Please Do Not Ever Rest Your Feet On The Dashboard Please

Audra Tatum
Audra Tatum

A woman in Georgia has an important message for all of you road-trippers out there trying to get one last long drive in before summer’s end: get your damn feet off the dash.

It’s a compelling message, especially when delivered by someone who now has six screws and a metal rod in her leg. Two years ago, Audra Tatum was sitting in the passenger seat when the family car T-boned another one at an intersection, News Channel 9 reports. She was resting her foot on the dash at the time and wasn’t wearing a seatbelt. When the air bag went off, it did... exactly what you’d expect it to do.

“When the airbag exploded, it pushed my foot up into my face,” Tatum told News 9.

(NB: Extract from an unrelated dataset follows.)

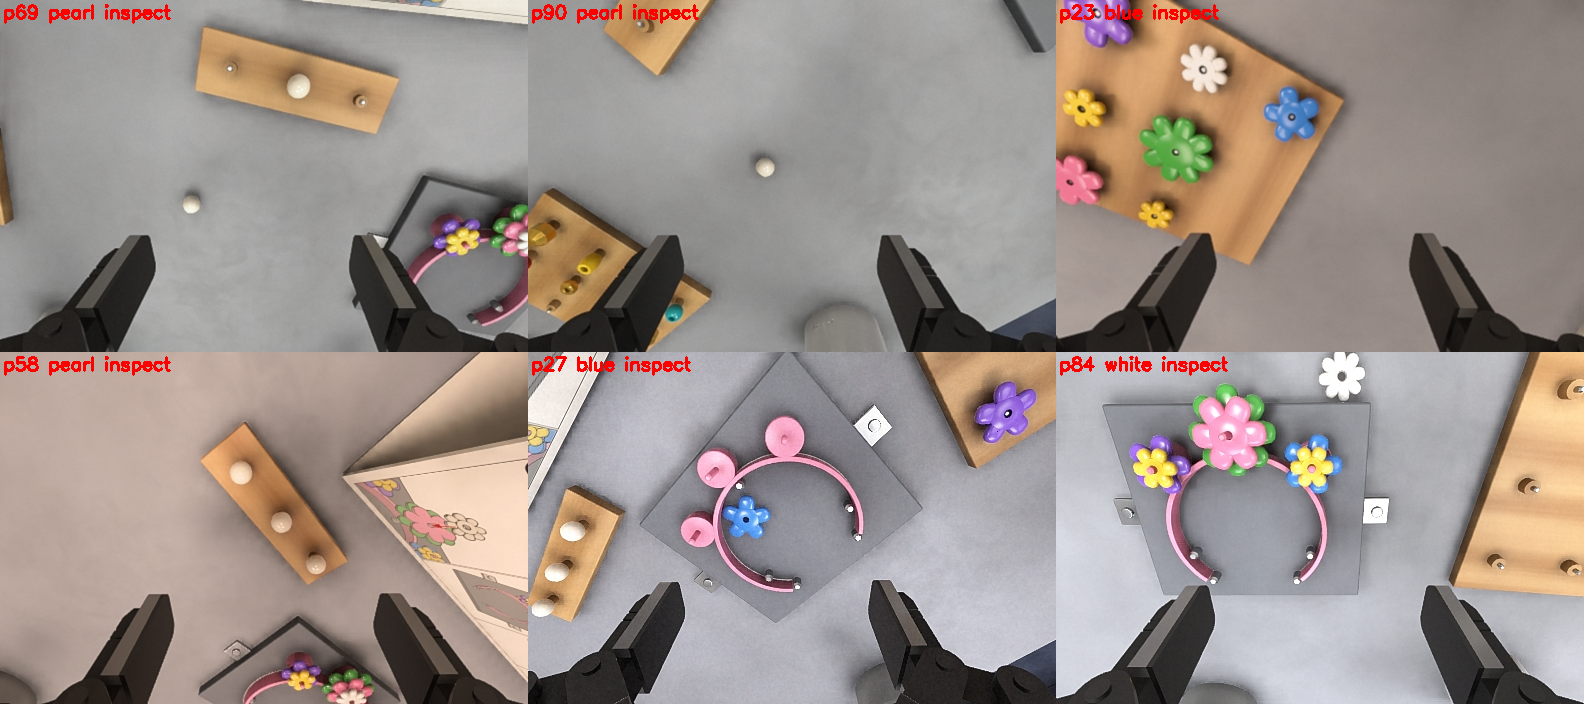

Stay with that mental picture a moment. Air bags need to explode out of the dash at a fantastic speed. It literally needs to be faster than your head going forward in the milliseconds after a crash, which, by the way, is the speed of the car you’re riding in. Air-bag delivery systems were based on the compressed air units that launched torpedoes in WWII. We’re talking that much force. Which means: her own foot came flying at her face at least faster than 45 mph. Her own foot crushed the bones in her shoulder and face. Her femur shattered in four places. Doctors told Tatum that if she hadn’t had her leg up on the dash, she would have walked away from the crash.

OK. Now come back to me. You’re never going to ride with your feet on the dash again right? RIGHT?

Thanks Wayne for the tip!

Managing Editor of Jalopnik.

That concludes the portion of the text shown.